An analysis of Denis Villeneuve’s Enemy
Enemy belongs to a subgenre of cinema known roughly as Well-Made Movies That Should Only Be Consumed Once. No doubt, this nightmarish suspense thriller is designed as something of a puzzle box, offering up clues as to what’s really going on to the dual protagonists (if there even are two of them). So it might seem like this is a candidate for rewatching over and over, poring over every little clue of each possible theory. But in potentially paying homage to the films of David Lynch, director Denis Villeneuve has crafted a movie so unnerving that, to sit through it twice, might just be too damn unpleasant. Enemy is a disturbing and tense experience, almost too much so.

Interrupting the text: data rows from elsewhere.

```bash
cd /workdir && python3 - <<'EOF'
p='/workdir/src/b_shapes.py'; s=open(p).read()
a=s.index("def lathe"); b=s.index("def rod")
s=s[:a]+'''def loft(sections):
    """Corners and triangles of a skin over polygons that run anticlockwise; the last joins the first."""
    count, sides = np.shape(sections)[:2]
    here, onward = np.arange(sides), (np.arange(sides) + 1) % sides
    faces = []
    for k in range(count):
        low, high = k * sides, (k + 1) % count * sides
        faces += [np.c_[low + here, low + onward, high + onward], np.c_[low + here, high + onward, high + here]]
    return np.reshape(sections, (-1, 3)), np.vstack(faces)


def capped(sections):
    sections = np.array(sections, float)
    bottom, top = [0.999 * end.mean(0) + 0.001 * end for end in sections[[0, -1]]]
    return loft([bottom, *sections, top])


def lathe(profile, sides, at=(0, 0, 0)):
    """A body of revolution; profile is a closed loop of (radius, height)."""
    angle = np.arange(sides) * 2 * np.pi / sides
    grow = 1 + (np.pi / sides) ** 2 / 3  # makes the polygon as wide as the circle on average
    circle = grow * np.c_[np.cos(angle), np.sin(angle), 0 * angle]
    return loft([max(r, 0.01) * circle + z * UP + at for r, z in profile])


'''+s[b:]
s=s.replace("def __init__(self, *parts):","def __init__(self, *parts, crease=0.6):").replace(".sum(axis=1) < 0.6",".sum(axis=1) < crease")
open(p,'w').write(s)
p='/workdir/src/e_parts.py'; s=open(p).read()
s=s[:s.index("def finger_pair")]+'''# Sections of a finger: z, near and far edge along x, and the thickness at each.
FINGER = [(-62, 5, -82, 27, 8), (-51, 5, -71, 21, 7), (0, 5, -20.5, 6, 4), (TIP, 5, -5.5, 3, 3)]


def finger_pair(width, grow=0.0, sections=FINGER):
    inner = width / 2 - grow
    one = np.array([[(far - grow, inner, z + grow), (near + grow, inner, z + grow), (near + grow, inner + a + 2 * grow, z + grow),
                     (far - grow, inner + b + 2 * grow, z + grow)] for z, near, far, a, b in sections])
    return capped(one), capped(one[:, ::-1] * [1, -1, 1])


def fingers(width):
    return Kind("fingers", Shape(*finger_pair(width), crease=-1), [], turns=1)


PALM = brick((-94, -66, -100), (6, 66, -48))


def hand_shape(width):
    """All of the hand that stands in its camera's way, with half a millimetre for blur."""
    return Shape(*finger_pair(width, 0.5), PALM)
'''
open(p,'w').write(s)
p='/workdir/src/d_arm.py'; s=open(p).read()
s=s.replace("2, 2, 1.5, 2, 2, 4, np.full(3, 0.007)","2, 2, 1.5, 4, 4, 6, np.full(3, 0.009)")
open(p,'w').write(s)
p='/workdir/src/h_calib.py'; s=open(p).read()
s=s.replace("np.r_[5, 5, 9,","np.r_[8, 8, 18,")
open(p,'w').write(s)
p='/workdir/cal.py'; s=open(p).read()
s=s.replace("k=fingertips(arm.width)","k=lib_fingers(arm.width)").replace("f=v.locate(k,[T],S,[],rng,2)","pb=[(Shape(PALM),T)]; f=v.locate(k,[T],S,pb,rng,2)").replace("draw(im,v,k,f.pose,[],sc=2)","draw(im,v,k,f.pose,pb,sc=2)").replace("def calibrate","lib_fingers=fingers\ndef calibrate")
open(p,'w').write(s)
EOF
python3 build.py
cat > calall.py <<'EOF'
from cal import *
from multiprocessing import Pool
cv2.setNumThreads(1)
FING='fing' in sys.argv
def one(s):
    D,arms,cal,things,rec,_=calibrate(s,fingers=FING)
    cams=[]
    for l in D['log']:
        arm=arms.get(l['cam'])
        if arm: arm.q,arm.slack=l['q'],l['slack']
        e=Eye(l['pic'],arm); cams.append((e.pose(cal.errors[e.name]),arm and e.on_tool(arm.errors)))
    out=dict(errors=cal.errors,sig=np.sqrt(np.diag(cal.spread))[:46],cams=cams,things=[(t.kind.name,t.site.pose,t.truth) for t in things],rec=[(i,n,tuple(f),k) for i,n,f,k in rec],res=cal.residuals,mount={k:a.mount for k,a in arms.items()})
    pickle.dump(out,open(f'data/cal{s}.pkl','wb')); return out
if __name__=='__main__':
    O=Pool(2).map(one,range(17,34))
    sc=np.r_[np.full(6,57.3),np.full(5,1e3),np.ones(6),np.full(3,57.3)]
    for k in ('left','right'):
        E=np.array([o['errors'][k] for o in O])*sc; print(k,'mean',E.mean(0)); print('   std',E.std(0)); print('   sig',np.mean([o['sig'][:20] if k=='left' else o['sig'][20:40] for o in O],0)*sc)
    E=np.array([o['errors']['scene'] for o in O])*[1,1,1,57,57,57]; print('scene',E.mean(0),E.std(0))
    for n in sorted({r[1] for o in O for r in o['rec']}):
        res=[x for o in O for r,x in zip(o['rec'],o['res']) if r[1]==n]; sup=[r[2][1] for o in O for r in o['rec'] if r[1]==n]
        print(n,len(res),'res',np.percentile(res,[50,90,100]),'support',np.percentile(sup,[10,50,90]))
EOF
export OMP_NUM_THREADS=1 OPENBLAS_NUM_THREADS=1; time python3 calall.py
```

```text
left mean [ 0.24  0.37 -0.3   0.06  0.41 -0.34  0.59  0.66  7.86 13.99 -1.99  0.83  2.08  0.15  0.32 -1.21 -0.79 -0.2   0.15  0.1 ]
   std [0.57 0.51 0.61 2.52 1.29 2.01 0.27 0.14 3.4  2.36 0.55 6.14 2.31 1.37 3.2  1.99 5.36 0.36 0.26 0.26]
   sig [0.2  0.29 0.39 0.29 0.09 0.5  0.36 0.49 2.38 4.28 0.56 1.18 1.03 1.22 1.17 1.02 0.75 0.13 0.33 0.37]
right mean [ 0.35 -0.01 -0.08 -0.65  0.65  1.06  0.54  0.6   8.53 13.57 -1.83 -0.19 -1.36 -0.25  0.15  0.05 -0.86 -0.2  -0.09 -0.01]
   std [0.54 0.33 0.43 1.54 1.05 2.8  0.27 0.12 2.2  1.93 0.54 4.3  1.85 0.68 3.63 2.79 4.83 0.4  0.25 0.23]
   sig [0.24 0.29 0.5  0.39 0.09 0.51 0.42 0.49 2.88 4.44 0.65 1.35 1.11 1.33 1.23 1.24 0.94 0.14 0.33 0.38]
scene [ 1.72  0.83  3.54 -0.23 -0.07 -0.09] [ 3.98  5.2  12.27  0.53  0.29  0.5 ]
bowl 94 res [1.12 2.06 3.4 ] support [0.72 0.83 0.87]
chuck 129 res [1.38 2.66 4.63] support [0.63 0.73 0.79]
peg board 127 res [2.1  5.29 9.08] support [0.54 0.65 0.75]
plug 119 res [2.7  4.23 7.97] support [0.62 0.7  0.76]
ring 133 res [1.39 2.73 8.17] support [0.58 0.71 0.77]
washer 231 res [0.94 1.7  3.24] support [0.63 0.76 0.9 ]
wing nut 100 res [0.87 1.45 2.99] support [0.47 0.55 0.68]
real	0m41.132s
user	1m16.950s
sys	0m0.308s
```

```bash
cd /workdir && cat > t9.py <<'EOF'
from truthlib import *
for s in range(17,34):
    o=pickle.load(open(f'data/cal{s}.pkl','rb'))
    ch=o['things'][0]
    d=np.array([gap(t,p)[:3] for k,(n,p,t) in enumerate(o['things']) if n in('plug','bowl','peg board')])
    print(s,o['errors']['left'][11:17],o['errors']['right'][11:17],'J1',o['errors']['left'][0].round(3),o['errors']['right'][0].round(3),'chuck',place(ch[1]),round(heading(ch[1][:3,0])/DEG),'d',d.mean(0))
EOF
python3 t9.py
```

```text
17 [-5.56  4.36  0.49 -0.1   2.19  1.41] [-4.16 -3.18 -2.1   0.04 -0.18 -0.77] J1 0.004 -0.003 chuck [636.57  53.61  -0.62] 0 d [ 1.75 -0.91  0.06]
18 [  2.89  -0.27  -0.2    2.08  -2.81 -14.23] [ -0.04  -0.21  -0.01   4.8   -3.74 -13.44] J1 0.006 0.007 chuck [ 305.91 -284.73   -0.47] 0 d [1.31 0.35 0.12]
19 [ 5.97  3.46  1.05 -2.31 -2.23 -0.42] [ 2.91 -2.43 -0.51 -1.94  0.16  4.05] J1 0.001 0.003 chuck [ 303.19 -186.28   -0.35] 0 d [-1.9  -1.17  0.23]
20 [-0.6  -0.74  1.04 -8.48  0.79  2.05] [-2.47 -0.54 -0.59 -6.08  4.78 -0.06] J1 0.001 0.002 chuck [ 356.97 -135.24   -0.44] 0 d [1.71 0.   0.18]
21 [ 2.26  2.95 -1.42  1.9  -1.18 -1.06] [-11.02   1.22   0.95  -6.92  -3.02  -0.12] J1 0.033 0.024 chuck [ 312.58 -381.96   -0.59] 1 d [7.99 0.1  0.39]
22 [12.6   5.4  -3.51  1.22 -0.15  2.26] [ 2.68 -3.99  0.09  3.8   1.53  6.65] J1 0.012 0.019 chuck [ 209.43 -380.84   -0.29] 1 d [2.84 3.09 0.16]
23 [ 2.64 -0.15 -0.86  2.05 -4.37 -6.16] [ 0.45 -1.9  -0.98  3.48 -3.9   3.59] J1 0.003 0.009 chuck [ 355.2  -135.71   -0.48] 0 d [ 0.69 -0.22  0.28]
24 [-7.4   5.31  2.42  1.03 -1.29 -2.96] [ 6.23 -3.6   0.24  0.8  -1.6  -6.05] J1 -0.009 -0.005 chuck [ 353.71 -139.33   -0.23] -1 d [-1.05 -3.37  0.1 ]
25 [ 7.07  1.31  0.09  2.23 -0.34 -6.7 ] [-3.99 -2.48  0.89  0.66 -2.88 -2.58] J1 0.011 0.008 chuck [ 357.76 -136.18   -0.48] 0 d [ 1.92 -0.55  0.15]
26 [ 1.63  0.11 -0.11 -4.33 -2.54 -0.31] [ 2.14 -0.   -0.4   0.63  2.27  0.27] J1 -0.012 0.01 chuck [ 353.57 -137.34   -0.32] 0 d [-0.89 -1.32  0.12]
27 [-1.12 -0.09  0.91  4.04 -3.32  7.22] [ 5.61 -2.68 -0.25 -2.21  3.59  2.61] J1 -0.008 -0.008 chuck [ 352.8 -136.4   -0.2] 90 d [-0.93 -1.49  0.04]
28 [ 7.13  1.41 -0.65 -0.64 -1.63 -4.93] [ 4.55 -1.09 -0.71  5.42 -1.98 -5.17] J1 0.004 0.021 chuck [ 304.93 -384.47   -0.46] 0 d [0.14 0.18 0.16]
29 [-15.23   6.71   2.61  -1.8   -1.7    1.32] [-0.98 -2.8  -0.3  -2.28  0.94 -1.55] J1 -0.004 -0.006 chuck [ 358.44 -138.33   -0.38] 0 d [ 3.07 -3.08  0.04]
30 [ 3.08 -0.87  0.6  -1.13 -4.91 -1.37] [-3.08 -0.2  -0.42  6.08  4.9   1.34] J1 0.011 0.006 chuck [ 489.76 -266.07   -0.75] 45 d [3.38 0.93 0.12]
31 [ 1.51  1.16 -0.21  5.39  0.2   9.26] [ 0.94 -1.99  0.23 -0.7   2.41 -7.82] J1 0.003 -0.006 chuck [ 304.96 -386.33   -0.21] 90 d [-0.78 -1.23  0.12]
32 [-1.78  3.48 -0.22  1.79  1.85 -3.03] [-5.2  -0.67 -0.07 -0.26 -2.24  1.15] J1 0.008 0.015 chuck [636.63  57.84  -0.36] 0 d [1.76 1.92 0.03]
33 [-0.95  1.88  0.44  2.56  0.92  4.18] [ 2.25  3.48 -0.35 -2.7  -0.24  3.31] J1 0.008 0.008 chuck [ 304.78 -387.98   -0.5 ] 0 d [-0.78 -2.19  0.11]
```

Jake Gyllenhaal, reuniting with Villeneuve after Prisoners, plays Adam Bell, a dry and inward history professor in Ontario, Canada, whose life consists of repeating the same lectures to his students, going to his bleak and desolate apartment, and having sex with his girlfriend (Mélanie Laurent). One day, upon a colleague’s suggestion, he rents a movie that would be otherwise forgettable if not for the background player in one scene who looks exactly like him, except for being clean-shaven. Against all logic, Adam finds out that he’s not just seeing things—this man, Anthony, seems to be his exact double right down to a scar on his chest.
You can’t escape Yourself!
Though maybe, Adam is seeing things, and maybe Adam is actually Anthony. (Or the other way around.) The differences between the two men are, at all times, mostly subtle. Anthony is, or presents himself as, more confident and a bit more fun-loving, from his leather jacket to his sporty motorcycle; Adam is shy and awkward when dealing with Anthony or his pregnant wife (Sarah Gadon). Villeneuve and screenwriter Javier Gullón juxtapose the switched-identity story alongside some increasingly disturbing imagery, from an opening sequence at a darkened sex show wherein a woman interacts with a hairy spider, to a number of dreams Adam has, one of which includes a mammoth spider hovering over the dingy yellow city skyline. Yes, Enemy is maybe not an arachnophobe’s best choice at the multiplex; in spite of the eight-legged symbolism connected to Adam and Anthony, it’s still going to be somewhat off-putting and unpleasant for anyone who just can’t stand these creatures.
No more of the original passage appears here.